第4話「南雲 優陽」

 20年ぶりに会ったアルニラは、記憶よりも少し大きくなっていた。しかし紬からすれば、まだ若い子供だ。


「逃げちゃった……」


 20年来の再会から。本来はもっと感動的なものになるだろう再会から。アルニラは逃げ去った紬に、さぞ怒ったろうか。それとも傷ついたろうか。
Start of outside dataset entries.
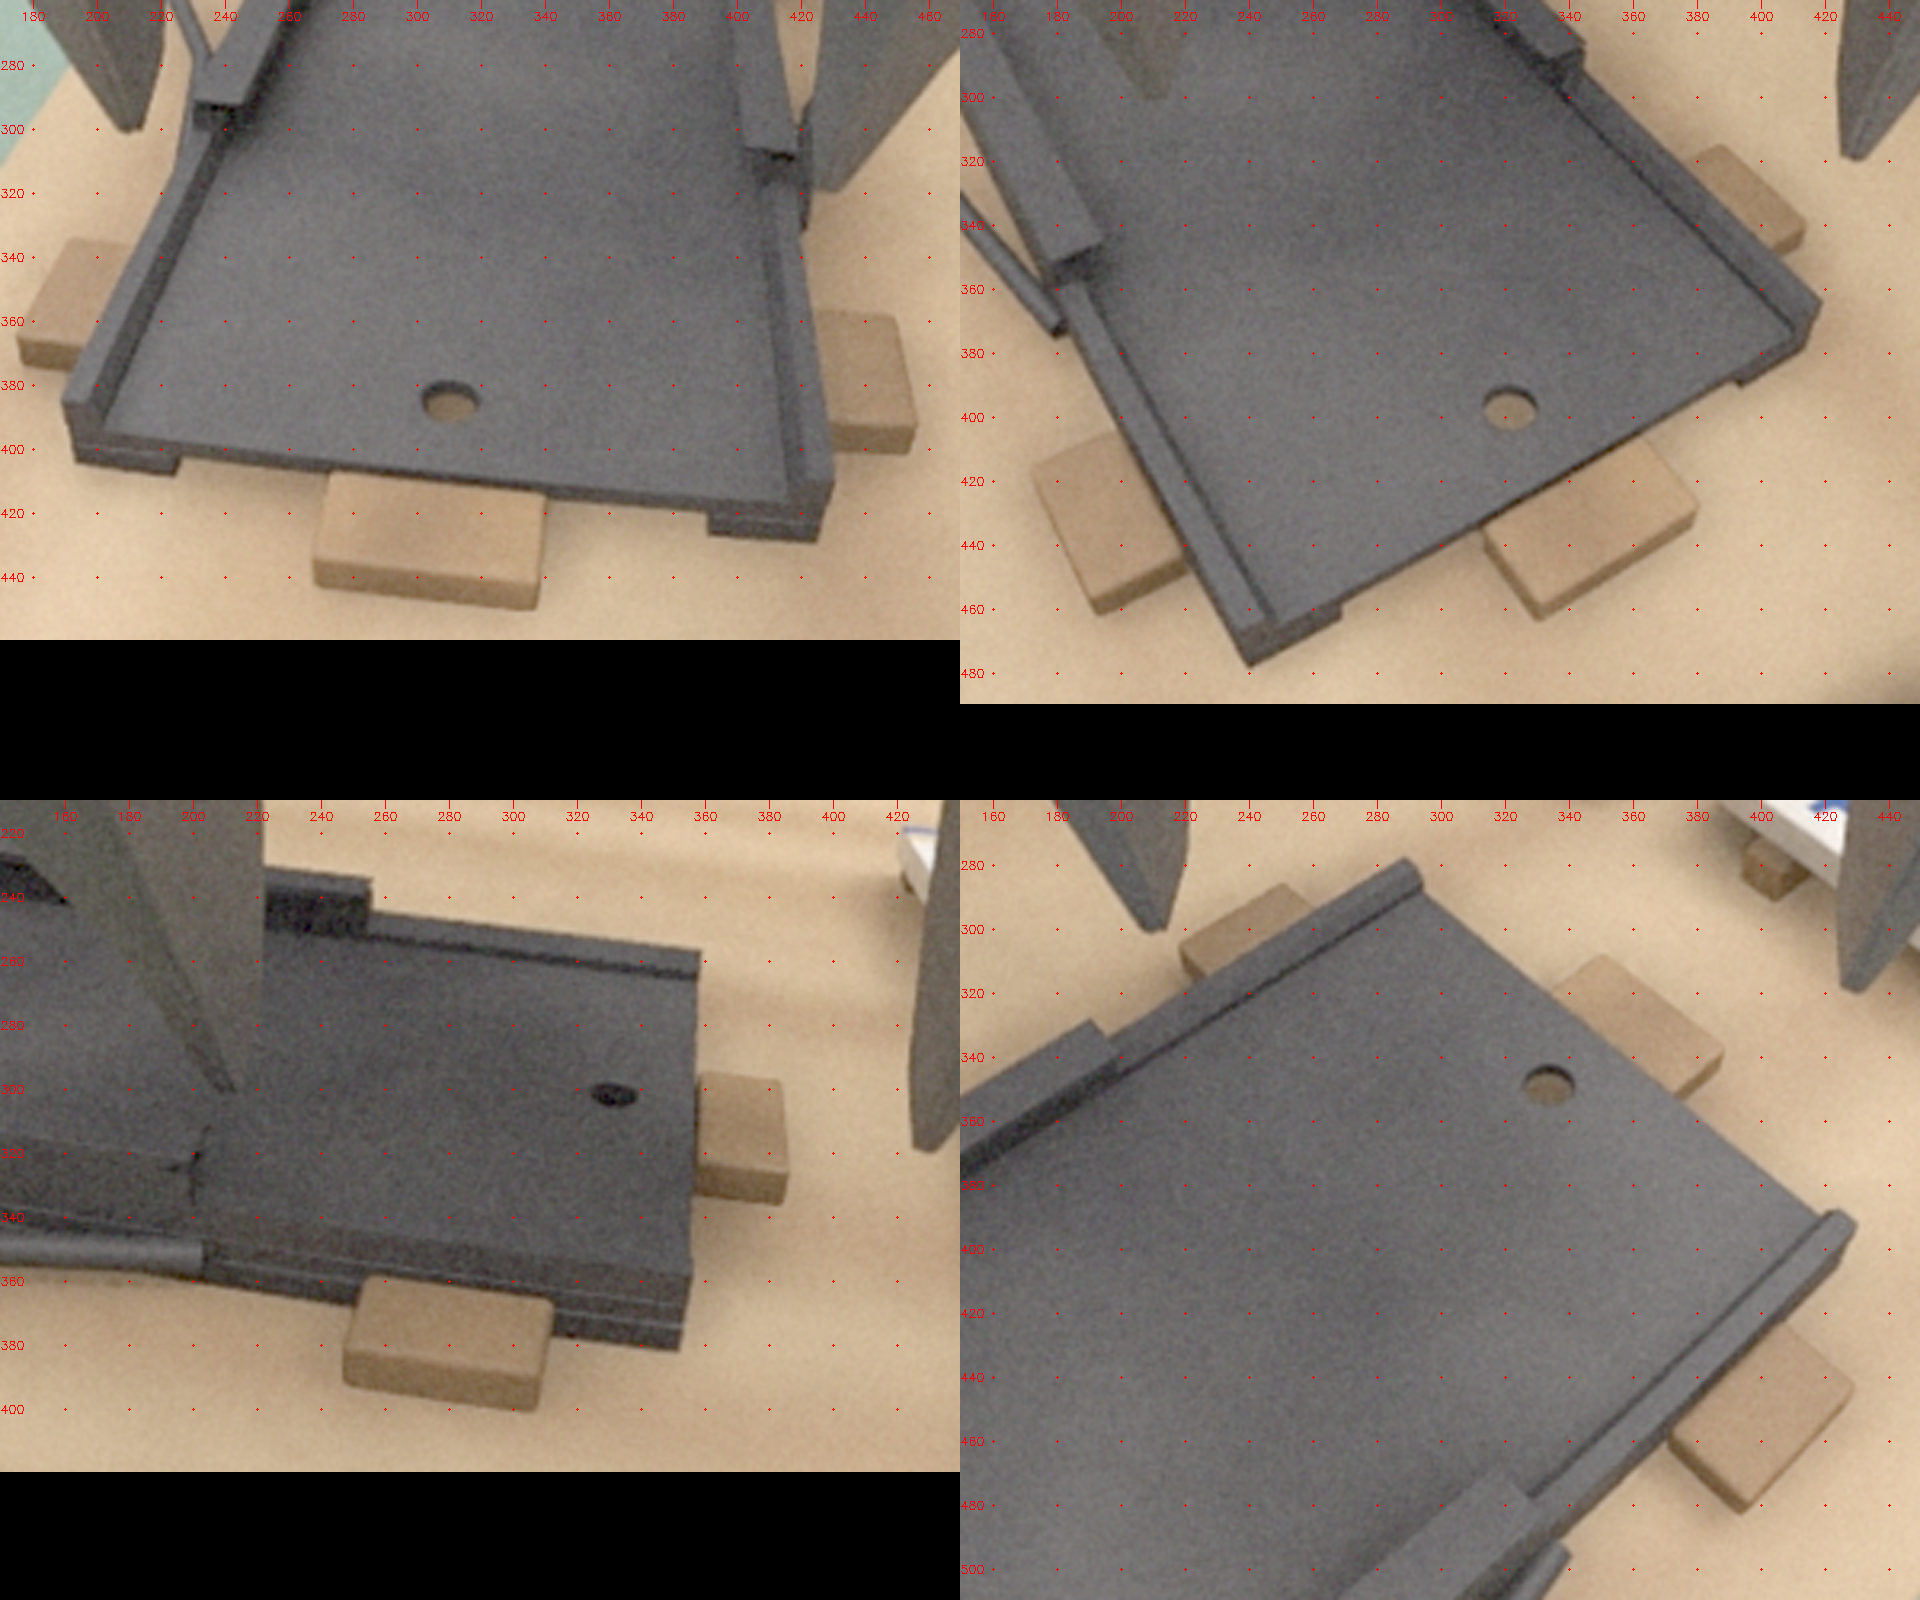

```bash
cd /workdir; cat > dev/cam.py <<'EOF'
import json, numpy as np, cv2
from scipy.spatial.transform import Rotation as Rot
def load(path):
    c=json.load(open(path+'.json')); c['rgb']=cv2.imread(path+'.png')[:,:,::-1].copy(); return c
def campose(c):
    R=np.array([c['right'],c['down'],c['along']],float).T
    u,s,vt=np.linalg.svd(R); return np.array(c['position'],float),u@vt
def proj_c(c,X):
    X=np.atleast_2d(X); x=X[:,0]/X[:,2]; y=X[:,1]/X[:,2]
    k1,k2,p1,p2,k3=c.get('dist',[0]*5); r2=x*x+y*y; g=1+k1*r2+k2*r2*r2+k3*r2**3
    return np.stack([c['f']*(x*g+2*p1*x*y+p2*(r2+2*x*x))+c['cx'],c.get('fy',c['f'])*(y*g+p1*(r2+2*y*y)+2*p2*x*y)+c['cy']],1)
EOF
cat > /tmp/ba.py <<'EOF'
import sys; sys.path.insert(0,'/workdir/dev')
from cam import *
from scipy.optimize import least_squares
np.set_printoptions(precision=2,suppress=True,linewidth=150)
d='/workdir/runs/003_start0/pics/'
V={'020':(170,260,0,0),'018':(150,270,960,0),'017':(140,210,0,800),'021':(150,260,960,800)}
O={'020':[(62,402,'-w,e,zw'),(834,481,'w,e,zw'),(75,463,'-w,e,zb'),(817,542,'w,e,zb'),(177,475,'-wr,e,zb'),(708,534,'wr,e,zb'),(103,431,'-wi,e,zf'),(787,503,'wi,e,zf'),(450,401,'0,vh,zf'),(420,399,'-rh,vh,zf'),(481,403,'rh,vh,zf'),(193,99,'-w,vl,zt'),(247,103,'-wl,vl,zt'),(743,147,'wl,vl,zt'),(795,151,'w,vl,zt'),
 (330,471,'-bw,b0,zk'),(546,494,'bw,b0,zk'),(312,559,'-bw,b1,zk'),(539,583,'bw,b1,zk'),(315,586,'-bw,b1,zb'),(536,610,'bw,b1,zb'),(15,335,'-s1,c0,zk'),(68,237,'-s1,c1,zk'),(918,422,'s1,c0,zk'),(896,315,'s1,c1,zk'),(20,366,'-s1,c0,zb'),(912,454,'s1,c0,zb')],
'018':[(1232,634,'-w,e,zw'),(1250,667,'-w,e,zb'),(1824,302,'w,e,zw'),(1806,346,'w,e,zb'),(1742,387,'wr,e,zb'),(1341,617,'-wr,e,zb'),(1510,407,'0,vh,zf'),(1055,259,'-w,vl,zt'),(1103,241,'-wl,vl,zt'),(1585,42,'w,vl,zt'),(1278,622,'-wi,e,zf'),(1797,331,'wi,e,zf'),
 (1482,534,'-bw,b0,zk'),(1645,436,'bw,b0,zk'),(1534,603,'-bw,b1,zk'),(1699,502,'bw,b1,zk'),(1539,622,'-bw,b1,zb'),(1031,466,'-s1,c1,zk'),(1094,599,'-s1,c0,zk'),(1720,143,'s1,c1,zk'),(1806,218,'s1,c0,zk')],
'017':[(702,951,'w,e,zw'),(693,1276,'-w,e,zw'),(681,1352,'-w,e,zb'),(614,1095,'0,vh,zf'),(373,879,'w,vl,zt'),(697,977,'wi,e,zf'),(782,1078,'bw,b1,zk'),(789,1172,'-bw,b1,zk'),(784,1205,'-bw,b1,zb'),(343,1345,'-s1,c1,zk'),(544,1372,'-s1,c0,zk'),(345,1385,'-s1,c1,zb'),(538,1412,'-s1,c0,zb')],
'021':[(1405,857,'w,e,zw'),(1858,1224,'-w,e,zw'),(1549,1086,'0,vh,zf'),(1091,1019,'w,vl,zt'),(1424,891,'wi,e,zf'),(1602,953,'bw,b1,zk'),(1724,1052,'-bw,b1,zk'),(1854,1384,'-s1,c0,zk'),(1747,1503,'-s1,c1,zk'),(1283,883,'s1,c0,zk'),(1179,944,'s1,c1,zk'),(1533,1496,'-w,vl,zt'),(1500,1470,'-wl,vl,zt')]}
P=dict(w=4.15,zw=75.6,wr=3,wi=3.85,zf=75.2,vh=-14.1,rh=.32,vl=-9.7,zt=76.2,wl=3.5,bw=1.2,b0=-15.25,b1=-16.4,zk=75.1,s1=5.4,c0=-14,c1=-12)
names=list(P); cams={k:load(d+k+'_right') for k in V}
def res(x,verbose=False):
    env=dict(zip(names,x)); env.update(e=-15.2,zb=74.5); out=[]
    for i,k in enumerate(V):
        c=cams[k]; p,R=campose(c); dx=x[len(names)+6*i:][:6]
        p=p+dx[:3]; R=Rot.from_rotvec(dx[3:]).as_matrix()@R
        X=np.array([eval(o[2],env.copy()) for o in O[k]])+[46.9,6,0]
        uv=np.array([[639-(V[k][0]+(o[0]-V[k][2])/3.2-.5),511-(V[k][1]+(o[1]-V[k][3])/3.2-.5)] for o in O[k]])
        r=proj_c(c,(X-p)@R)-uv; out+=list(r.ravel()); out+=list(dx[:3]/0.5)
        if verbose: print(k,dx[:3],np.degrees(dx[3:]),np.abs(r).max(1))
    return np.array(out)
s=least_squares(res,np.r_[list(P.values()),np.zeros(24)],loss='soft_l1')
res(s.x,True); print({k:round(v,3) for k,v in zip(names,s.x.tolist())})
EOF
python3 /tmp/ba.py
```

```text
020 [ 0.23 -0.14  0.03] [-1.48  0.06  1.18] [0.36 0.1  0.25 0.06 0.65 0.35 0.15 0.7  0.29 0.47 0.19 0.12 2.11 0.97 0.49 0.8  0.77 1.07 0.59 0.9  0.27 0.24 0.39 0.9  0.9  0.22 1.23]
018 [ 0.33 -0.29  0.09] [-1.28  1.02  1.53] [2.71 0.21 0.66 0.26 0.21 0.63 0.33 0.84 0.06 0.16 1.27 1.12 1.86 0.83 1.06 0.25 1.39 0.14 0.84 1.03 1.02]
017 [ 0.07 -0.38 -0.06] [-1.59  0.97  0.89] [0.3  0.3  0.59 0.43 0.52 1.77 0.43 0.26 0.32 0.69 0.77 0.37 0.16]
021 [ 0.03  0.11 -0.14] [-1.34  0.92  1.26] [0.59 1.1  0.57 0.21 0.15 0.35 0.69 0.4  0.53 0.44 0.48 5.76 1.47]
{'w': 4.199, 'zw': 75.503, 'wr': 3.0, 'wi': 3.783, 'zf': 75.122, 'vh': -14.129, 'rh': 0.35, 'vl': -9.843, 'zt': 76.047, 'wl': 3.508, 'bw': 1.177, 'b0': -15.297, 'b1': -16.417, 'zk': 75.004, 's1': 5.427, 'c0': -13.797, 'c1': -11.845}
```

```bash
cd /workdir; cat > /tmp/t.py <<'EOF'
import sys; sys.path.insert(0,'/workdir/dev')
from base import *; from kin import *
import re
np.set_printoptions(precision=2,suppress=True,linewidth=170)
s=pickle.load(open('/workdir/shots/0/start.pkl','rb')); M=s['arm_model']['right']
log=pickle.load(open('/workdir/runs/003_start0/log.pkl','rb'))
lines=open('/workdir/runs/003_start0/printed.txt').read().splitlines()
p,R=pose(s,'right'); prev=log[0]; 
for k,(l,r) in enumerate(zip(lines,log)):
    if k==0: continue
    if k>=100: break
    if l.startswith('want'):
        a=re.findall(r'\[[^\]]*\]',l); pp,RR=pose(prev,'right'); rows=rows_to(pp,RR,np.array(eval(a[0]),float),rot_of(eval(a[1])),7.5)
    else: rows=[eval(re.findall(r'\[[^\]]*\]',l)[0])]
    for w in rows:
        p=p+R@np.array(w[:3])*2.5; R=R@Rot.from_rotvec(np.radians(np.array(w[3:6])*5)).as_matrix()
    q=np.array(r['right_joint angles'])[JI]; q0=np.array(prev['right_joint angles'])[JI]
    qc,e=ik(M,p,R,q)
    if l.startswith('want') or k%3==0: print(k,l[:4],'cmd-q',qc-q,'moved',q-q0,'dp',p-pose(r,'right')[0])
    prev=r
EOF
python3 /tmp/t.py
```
 そのときだ。夜道に、携帯の着信音が響き渡った。電話だった。音と、その後確認した電話をかけてきた相手に、我に返る。


「優陽? どうしたの?」

『あっ、紬! 今週末の予定で話が……って、大丈夫? 声が沈んでいるみたいだけど……。体調が悪いなら、無理だけはするんじゃないよ。日曜だって、絶対今週じゃないと駄目なんてことはないんだから』

「何もないよ。日曜、ちゃんと行けるよ。日帰りだしね。これでも霜月山、楽しみにしてるんだから」


 なおも心配してくる相手に大丈夫だと何度も伝え、それから何往復かの会話を交わし、電話を切った。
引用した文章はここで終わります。